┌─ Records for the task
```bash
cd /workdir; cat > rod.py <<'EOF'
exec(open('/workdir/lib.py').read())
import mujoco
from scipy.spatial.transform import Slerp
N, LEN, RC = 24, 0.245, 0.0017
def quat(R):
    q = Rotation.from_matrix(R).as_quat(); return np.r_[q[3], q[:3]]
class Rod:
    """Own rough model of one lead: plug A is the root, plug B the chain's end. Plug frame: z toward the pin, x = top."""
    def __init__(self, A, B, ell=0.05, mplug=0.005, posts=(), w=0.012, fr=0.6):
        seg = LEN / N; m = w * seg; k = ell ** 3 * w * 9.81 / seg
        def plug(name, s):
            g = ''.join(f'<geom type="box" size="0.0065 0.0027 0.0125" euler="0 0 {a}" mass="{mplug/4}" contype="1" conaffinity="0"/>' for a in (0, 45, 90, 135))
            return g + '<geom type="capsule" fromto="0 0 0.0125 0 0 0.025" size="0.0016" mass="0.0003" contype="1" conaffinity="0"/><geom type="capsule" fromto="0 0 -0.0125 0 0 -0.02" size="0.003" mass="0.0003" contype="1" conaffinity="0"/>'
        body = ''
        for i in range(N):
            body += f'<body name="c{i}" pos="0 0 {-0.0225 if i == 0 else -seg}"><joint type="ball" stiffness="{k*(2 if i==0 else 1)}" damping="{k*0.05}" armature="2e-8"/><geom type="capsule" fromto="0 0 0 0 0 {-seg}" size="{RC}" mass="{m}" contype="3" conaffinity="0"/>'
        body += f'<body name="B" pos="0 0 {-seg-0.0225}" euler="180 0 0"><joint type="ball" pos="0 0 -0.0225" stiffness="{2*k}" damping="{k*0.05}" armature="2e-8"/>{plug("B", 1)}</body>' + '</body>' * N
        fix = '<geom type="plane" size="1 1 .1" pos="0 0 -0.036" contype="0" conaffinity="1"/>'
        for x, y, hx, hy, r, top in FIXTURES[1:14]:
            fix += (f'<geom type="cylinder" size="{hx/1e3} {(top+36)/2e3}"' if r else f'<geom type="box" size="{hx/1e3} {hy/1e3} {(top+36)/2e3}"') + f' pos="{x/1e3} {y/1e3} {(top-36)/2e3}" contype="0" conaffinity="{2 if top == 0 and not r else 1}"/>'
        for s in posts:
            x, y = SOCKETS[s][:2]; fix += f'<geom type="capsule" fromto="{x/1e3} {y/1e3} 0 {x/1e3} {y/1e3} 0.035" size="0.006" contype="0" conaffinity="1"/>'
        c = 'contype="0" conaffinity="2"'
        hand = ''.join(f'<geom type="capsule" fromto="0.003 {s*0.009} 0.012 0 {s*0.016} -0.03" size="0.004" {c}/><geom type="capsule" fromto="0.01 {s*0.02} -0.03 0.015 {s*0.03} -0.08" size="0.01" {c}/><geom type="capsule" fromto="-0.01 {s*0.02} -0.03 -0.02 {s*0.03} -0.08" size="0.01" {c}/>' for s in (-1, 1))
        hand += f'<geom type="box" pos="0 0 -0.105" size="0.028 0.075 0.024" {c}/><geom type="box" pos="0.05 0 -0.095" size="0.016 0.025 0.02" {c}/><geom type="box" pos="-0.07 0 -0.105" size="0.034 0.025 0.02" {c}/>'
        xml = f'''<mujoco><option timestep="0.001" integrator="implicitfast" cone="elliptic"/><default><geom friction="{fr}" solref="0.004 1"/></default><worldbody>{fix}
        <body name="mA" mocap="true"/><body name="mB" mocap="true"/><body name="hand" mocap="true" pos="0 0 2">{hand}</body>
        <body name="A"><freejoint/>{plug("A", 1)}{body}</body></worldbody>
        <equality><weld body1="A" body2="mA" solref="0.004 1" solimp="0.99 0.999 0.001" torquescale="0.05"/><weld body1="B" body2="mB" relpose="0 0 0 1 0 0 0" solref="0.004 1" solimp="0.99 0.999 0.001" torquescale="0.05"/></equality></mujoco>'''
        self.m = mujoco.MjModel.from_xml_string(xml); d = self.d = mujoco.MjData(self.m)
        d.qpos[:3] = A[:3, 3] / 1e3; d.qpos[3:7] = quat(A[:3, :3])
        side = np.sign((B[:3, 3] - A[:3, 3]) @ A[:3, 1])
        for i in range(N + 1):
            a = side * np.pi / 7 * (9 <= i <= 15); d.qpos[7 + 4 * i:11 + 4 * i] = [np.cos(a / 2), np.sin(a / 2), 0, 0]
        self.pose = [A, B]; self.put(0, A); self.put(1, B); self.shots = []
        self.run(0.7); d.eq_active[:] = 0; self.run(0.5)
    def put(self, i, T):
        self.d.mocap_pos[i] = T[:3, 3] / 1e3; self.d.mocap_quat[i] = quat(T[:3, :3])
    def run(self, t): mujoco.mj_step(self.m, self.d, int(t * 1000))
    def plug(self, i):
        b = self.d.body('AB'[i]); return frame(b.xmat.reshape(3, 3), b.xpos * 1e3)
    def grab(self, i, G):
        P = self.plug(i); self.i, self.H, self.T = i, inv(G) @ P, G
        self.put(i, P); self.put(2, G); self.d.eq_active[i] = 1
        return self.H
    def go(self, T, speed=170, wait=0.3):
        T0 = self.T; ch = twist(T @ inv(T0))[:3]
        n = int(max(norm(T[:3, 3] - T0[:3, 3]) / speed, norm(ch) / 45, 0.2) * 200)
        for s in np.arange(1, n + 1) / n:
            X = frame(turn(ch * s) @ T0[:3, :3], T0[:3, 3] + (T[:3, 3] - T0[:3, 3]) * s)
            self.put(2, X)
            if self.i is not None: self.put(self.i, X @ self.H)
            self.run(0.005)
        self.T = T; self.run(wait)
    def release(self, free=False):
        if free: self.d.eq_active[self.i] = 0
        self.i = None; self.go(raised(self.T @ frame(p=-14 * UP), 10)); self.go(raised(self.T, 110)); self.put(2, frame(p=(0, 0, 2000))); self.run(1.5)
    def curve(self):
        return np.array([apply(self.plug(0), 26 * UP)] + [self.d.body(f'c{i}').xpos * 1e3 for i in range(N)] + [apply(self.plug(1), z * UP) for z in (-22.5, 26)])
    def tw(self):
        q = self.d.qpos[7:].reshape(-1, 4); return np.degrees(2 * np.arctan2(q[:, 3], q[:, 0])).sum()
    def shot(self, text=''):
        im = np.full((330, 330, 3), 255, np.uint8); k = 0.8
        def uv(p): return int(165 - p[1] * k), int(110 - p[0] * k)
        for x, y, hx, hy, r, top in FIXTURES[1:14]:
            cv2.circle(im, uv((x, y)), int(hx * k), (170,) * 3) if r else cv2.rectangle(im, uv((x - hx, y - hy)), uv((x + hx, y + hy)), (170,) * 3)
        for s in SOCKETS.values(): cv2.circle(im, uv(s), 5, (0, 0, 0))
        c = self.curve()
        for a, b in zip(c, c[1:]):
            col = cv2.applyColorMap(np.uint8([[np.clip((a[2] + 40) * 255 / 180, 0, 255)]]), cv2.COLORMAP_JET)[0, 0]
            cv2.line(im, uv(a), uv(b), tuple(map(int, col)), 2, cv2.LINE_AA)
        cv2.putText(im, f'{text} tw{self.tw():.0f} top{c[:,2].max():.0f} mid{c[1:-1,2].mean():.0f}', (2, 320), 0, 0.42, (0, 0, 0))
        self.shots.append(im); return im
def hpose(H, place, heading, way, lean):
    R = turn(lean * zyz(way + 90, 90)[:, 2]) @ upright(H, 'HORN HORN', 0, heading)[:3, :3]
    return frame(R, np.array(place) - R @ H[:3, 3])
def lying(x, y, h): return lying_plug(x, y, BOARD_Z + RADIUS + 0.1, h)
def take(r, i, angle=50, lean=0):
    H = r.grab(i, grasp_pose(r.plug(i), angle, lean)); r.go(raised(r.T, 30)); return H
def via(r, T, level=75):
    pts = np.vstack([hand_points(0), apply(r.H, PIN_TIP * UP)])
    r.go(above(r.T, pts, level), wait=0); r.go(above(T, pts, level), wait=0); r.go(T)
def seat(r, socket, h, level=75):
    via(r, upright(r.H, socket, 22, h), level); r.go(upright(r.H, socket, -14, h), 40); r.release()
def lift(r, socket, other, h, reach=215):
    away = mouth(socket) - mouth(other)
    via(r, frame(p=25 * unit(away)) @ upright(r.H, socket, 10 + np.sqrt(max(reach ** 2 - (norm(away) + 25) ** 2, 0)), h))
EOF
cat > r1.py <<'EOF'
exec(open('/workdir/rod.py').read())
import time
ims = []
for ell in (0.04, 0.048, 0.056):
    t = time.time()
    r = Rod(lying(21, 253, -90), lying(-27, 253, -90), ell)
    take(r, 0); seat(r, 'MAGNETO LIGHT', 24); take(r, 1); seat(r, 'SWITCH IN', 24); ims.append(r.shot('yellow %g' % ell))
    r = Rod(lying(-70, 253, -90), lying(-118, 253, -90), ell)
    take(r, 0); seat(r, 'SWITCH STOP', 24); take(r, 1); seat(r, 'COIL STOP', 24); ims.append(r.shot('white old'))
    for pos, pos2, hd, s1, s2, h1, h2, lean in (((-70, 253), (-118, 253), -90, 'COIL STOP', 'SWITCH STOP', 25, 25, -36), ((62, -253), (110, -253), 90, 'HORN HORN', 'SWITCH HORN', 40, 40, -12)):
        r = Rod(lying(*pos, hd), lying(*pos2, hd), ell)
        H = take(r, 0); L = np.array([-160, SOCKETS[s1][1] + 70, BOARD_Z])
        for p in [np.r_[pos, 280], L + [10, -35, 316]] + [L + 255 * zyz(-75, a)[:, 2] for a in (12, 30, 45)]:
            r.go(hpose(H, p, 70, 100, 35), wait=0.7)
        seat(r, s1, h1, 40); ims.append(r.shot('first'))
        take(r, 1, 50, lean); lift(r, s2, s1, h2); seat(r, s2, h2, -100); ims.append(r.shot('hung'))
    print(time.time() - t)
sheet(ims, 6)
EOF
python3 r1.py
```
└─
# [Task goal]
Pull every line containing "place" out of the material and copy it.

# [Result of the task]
def hpose(H, place, heading, way, lean):
    return frame(R, np.array(place) - R @ H[:3, 3])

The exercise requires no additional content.